Retour d’expérience

Compte-rendu informel en mots et en images, par Charlotte Marchina, anthropologue, membre de l’équipage, qui livre ici son récit à destination d’amis, d’étudiants, de vous…

Préambule :

« Lorsque je rentre d’un séjour de recherche en Mongolie ou en Sibérie j’envoie toujours à mes proches (famille, amis, collègues) un court récit abondamment illustré, ce qui m’évite à mon retour de raconter la même chose des dizaines de fois, et ce qui leur permet d’avoir une idée plus précise de ce que je fais, vois, etc.
Je ne partage habituellement jamais cela avec mes étudiants. Encore moins avec le public… Mais à situation exceptionnelle, moyens exceptionnels. Ce n’est pas un article, ni un compte-rendu scientifique, mais plutôt une sorte de carnet de bord illustré tout à fait personnel, rédigé à la va-vite dans les avions et pendant l’escale à Moscou en jetant dans un pdf une sélection de photos brutes et des impressions…. »
 

 

Moscou, le 7 mars 2020

Chers tous,
 
Je vous offre quelques images de la merveilleuse résidence arts et sciences au bord du Baïkal. Le projet « Symposium Baïkal » est porté par Chloé Laumonier et son association « Effets désirables ». Ce projet fou auquel j’ai été associée est financé par des fonds privés et publics (Inalco, Maison des Sciences de l’Homme, LVMH…).
 
Il s’agissait de réunir pendant une petite semaine artistes et scientifiques sur les rives du Baïkal pour faire émerger des nouvelles manières de transmettre des connaissances et de partager. Je vous livre la recette de ce petit cocktail explosif. Réunissez une porteuse de projet dynamique, qui est aussi compositrice et chanteuse ; un guitariste/bassiste ; une accordéoniste et chanteuse ; un batteur/percussionniste ; un photographe, peintre et marin ; deux chefs opérateurs, dont un spécialiste de studio ; une assistante par ailleurs autrice et réalisatrice de courts métrages ; un artiste plasticien ; un mathématicien universitaire reconverti à l’art contemporain et aux mathématiques existentielles, par ailleurs aussi accordéoniste ; un géographe ; un astrophysicien versé dans la réalisation de films, l’écriture et la peinture ; une anthropologue un peu musicienne et photographe ; et enfin un chef cuisinier qui « cuisine avec son cœur ».
 
Imaginez maintenant certains d’entre eux français, d’autres russes ; certains jeunes, d’autres moins ; certains en début de carrière et d’autres à la renommée internationale. Ils ont en commun de vouloir partager pendant une semaine des approches, des sensibilités, des savoirs, des modes d’expression et ont tous une soif d’apprendre. Tout cela autour du Baïkal gelé, dans un cadre époustouflant. Je suis embarquée en tant que spécialiste des Bouriates, locutrice du russe, mais aussi pour ma pratique des formats hybrides dans mes manières de faire et de diffuser la recherche.
 
Cette résidence n’est que la première étape du projet. Plusieurs sous-projets en sortiront en aval : un film documentaire, des concerts, un livre, des expos, des conférences…
 
Cela fait 3 ans et demi que je n’ai pas mis les pieds en Sibérie (et Russie), et je suis ravie de retrouver Irkoutsk, dont je découvre l’aéroport (puisque j’y suis toujours arrivée en train par le passé).
 

Il fait environ -15° et ça fait du bien de retrouver la neige. Après un vol de nuit depuis Moscou (près de 10h de vol depuis Paris en tout) et une nuit pour ainsi dire sautée – puisque nous avons 7h de décalage avec la France – nous enchaînons avec une visite d’Irkoutsk, où je n’avais plus mis les pieds depuis 2012.

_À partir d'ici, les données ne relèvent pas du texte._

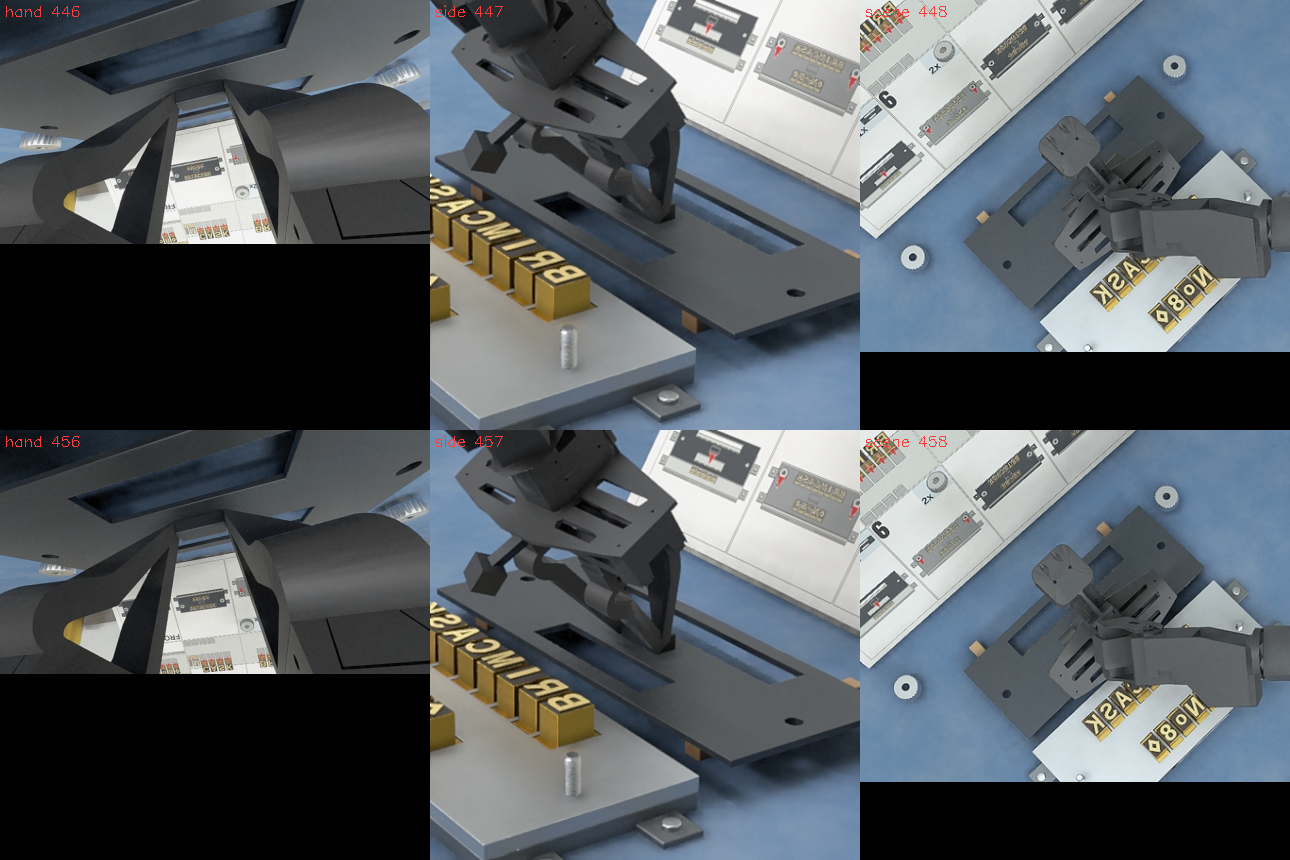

Pêcheur sur une partie gelée de la rivière Angara :

Pas difficile de ne pas perdre le groupe, il suffit de suivre les parkas Canada Goose qui nous ont été prêtées par la marque pour le projet.

Nous arpentons le grand marché couvert d’Irkoutsk, où le chef goûte de nombreux produits en vue des dîners à l’auberge du lac. Produits laitiers bouriates, poissons frais et fumés du Baïkal l’inspirent pour des recettes qu’il invente in situ. Au rayon tisanes et herbes médicinales, je découvre avec étonnement un mélange spécial endométriose. C’est bien la première fois que j’en entends parler dans ce coin. Je rafle le stock.

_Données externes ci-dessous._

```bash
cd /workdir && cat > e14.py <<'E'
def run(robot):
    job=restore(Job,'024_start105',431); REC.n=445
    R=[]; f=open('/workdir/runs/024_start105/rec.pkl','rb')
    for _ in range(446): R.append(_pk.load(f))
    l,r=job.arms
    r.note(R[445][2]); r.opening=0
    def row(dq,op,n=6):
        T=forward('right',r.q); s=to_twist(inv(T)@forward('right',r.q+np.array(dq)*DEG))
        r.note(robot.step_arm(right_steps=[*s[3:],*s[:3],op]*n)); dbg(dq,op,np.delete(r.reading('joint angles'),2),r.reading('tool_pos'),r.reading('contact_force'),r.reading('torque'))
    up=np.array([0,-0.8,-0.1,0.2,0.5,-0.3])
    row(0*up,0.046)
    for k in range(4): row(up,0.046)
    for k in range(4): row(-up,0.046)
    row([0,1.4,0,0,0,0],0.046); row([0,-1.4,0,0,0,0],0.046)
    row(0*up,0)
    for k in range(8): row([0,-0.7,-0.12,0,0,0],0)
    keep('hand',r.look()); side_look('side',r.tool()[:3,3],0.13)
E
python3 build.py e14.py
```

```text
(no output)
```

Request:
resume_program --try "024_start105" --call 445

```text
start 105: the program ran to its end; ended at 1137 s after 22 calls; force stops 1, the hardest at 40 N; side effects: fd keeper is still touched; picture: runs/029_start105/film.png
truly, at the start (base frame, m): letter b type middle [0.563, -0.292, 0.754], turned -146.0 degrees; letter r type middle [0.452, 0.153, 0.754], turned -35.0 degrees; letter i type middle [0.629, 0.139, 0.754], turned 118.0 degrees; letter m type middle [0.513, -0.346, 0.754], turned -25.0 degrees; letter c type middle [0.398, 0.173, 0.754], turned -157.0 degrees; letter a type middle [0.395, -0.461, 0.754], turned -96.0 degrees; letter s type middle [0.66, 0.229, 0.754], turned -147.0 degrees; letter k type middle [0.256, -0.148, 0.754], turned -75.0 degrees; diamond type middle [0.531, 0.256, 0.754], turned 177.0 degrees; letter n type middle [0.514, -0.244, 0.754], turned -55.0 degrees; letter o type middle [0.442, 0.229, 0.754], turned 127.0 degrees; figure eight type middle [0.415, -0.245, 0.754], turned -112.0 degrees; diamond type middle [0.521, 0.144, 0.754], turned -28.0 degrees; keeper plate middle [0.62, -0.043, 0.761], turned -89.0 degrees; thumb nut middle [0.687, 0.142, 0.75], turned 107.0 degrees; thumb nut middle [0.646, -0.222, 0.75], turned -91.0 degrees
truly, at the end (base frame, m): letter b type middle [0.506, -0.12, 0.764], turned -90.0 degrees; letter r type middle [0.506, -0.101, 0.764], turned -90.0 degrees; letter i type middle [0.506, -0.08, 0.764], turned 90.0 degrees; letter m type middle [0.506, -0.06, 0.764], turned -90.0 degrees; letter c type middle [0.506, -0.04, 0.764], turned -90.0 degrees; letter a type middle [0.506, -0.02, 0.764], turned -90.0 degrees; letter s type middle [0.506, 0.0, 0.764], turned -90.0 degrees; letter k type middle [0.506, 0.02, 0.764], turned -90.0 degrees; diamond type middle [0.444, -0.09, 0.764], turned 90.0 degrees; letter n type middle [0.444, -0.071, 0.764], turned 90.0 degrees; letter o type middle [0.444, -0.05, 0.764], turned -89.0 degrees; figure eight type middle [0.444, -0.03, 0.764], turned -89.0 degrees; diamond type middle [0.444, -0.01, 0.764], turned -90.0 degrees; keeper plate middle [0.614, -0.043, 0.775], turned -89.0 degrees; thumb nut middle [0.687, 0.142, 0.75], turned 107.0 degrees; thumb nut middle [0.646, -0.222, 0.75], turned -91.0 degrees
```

Après une courte sieste, on arpente les rues de la vieille ville avec ses maisons typiques en bois pour rejoindre la demeure d’un couple de Russes francophiles qui tiennent aussi une auberge sur l’île d’Olkhon sur le Baïkal (et où j’avais séjourné en 2012 !). Ils ont une salle de musique dans laquelle nous inaugurons donc la série de concerts qui animeront toutes nos soirées sibériennes.

J2 : la neige nous accompagne alors que nous prenons la route depuis Irkoutsk pour le Lac Baïkal.

Nous avons environ 4h de route pour rejoindre la baie de Sarma.

Nous avons la chance d’avoir l’ensemble de la base touristique pour nous : deux chalets où nous passons les nuits, et un bâtiment principal équipé d’une salle que nous transformons en salle de conférences/de concert/de dégustation culinaire. La vue est époustouflante depuis la terrasse.

La vue depuis le salon du chalet, dont nous n’avons pas vraiment profité puisque nous avons passé la majorité de notre temps dehors sur la glace ou dans la salle commune.

Rapidement après l’installation nous entamons le programme de travail : une conférence par moi-même sur le fil directeur scientifique de la semaine et le cadre général de la culture bouriate, suivie d’une conférence par Olivier sur la limnologie du lac Baïkal. Les conférences sont filmées, enregistrées et seront en partie intégrées au documentaire, et mises en ligne par ailleurs.

Le chef, Jean-Claude, nous prépare des plats originaux à partir d’ingrédients locaux. Notre première entrée est du foie cru de cheval (qui se mange chez les Bouriates habituellement congelé et en fines tranches, avec du gras), mariné au gingembre et aux airelles, avec du fromage local.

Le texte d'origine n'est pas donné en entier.